We now test the inverse procedure by checking that it converges to the expected result, considering meshes with decreasing element size. We compute the \(L^2\) error in each case, and estimate the order of convergence by a power law fit between the error norms computed using subsequent pairs of meshes.

[3]:
Ns = np.array([20 * (2 ** p) for p in range(4)], dtype=int)
error_norms = []
for N in Ns:
    mesh = PeriodicSquareMesh(N, N, 1.0)
    X = SpatialCoordinate(mesh)
    space = FunctionSpace(mesh, "Lagrange", 1)

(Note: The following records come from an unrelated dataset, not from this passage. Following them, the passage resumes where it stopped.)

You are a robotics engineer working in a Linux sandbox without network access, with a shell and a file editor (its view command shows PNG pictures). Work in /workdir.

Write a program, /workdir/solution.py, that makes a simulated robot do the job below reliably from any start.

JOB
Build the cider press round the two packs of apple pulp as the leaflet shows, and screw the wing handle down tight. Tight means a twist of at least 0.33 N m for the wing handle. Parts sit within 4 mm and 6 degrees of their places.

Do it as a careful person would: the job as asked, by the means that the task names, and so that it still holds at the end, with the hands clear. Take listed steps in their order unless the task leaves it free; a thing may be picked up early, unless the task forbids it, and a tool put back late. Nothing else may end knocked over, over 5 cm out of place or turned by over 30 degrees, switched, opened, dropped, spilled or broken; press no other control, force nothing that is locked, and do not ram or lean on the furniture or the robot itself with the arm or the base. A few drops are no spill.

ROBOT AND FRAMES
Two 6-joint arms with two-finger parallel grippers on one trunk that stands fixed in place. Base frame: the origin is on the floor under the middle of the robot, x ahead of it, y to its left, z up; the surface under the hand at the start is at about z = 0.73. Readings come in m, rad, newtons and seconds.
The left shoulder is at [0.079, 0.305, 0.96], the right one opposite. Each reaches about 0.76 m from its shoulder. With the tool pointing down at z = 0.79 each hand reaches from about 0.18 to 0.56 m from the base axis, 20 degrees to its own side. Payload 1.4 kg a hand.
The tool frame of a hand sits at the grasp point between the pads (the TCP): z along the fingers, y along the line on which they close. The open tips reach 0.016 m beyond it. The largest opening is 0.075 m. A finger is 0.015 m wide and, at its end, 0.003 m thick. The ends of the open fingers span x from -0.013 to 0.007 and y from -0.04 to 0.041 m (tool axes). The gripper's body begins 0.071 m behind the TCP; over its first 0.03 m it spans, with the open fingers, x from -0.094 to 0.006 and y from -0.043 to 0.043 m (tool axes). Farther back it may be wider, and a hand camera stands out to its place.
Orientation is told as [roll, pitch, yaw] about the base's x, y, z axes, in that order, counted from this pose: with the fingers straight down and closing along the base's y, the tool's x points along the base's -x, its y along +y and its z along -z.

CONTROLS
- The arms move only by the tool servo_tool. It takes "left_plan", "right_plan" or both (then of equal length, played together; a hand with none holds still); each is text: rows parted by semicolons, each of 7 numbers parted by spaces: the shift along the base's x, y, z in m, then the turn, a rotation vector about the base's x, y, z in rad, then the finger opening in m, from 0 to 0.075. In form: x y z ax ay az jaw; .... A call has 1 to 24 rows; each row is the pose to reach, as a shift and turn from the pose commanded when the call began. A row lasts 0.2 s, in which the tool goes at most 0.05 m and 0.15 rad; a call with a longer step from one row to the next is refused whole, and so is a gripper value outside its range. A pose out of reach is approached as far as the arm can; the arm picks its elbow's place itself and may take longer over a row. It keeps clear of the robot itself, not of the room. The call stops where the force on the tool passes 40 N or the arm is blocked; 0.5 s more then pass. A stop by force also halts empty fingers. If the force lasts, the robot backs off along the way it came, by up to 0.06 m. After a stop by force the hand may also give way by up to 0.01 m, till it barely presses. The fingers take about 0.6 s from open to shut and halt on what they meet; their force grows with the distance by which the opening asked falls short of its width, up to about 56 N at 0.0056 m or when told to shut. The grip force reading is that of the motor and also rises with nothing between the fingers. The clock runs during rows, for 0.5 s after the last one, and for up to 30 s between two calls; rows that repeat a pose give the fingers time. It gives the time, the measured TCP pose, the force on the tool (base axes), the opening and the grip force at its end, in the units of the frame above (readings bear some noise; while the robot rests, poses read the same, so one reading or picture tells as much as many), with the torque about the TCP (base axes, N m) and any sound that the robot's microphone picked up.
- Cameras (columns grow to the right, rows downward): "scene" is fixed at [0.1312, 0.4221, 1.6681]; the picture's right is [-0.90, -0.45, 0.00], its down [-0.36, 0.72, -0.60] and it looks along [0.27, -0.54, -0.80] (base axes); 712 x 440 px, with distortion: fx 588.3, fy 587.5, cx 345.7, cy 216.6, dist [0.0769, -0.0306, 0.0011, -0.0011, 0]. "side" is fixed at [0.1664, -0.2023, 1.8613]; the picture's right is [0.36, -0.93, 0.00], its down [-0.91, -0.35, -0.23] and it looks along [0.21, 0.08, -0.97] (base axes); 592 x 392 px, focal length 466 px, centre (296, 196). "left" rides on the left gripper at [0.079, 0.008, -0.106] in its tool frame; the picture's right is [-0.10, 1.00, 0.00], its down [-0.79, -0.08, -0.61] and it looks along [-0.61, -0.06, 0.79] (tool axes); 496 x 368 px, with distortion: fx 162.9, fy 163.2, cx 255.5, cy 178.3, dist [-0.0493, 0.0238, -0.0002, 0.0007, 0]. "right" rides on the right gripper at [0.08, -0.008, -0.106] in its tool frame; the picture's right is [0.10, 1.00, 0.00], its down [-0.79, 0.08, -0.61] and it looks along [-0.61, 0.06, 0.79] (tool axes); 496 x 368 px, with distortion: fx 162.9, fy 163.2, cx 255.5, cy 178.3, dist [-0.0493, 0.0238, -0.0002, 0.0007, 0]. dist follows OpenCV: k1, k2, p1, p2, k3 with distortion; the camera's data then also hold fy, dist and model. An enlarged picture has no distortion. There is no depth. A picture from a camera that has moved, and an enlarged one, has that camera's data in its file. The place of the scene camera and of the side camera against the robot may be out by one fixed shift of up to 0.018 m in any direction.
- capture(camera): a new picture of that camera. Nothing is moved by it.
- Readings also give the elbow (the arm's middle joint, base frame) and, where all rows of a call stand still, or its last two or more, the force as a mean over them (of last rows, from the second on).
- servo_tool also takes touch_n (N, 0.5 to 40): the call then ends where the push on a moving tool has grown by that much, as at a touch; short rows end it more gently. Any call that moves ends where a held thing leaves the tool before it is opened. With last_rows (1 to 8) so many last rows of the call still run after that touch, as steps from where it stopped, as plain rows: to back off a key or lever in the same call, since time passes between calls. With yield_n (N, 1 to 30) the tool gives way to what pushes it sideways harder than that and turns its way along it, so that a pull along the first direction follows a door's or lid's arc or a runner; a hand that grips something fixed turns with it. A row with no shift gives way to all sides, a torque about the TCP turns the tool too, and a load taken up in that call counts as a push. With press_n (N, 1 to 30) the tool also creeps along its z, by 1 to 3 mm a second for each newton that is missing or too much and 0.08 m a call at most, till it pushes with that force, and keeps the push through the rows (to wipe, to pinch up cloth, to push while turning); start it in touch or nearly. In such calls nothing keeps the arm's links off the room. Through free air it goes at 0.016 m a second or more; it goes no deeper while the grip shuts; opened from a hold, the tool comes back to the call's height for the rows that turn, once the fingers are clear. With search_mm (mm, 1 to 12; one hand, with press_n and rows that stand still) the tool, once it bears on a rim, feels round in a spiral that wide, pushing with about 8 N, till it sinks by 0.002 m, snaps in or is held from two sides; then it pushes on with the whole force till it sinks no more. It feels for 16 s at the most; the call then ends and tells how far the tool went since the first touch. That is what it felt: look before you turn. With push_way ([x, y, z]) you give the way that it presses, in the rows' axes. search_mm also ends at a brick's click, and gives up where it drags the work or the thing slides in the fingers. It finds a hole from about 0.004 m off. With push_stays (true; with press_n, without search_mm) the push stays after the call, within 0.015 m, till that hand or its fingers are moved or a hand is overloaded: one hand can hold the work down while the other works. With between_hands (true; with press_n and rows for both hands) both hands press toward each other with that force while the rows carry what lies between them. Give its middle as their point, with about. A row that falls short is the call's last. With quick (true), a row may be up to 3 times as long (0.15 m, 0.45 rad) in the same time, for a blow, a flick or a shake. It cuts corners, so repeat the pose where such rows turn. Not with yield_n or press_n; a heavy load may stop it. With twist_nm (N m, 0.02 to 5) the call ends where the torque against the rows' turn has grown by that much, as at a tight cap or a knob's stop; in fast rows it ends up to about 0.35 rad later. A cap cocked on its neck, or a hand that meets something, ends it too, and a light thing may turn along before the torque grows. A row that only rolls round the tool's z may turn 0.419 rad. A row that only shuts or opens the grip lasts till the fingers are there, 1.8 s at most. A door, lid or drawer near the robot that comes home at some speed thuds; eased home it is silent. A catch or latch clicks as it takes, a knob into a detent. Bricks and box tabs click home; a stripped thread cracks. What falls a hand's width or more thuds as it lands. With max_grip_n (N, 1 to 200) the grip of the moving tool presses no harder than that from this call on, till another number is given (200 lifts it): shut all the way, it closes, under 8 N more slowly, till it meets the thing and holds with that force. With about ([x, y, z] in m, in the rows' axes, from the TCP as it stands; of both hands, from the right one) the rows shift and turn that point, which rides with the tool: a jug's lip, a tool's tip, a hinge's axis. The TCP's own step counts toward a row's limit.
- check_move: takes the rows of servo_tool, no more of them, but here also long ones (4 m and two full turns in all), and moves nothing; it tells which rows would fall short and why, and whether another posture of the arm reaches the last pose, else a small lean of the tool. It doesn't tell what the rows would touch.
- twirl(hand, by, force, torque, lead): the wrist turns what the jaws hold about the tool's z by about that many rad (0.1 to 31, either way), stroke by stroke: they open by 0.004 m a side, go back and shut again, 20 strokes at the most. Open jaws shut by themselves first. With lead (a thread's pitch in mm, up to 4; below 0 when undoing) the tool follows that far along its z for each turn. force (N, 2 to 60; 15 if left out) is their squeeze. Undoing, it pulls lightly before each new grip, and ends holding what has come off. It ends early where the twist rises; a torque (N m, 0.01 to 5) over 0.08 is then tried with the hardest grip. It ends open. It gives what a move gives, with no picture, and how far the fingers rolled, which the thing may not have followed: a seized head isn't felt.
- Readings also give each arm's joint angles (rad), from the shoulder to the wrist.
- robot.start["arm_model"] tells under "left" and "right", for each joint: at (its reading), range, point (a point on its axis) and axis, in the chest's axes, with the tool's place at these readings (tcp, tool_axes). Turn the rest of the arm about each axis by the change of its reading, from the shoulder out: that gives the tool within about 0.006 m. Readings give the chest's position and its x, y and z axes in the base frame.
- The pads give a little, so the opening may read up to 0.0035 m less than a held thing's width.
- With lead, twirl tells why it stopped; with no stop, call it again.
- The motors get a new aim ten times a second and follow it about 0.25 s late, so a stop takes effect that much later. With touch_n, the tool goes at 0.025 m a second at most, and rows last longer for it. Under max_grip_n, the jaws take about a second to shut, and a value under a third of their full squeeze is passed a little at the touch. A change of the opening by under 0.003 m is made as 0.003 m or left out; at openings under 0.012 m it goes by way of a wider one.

    m_0 = Function(space, name="m_0").interpolate(Constant(-1.0))

    M_solver = LinearSolver(assemble(inner(TrialFunction(space), TestFunction(space)) * dx),
                            solver_parameters={"ksp_type": "cg",
                                               "pc_type": "sor",
                                               "ksp_atol": 1.0e-32,
                                               "ksp_rtol": 1.0e-12})

    def M_inv_action(x):
        y = Function(space)
        M_solver.solve(y, x.copy(deepcopy=True))
        return y

    m = minimize_tao(forward_J, m_0, gatol=1.0e-10, grtol=0.0,
                     M_inv_action=M_inv_action, post_callback=post_callback)
    m_tilde, u, J = forward(m)

    m_error_norm = sqrt(abs(assemble(inner(m - m_tilde, m - m_tilde) * dx)))
    print(f"{N=} {m_error_norm=}")
    error_norms.append(m_error_norm)
error_norms = np.array(error_norms, dtype=float)

orders = -np.log(error_norms[1:] / error_norms[:-1]) / np.log(Ns[1:] / Ns[:-1])
print(f"{orders=}")

assert (orders > 1.99).all()
tao.getIterationNumber()=54
N=20 m_error_norm=0.006304152629535498
tao.getIterationNumber()=28
N=40 m_error_norm=0.0015825703318719866
tao.getIterationNumber()=23
N=80 m_error_norm=0.00039604503914209433
tao.getIterationNumber()=21
N=160 m_error_norm=9.90364099827015e-05
orders=array([1.99403285, 1.99853321, 1.99963358])

We find that we have close to second order convergence.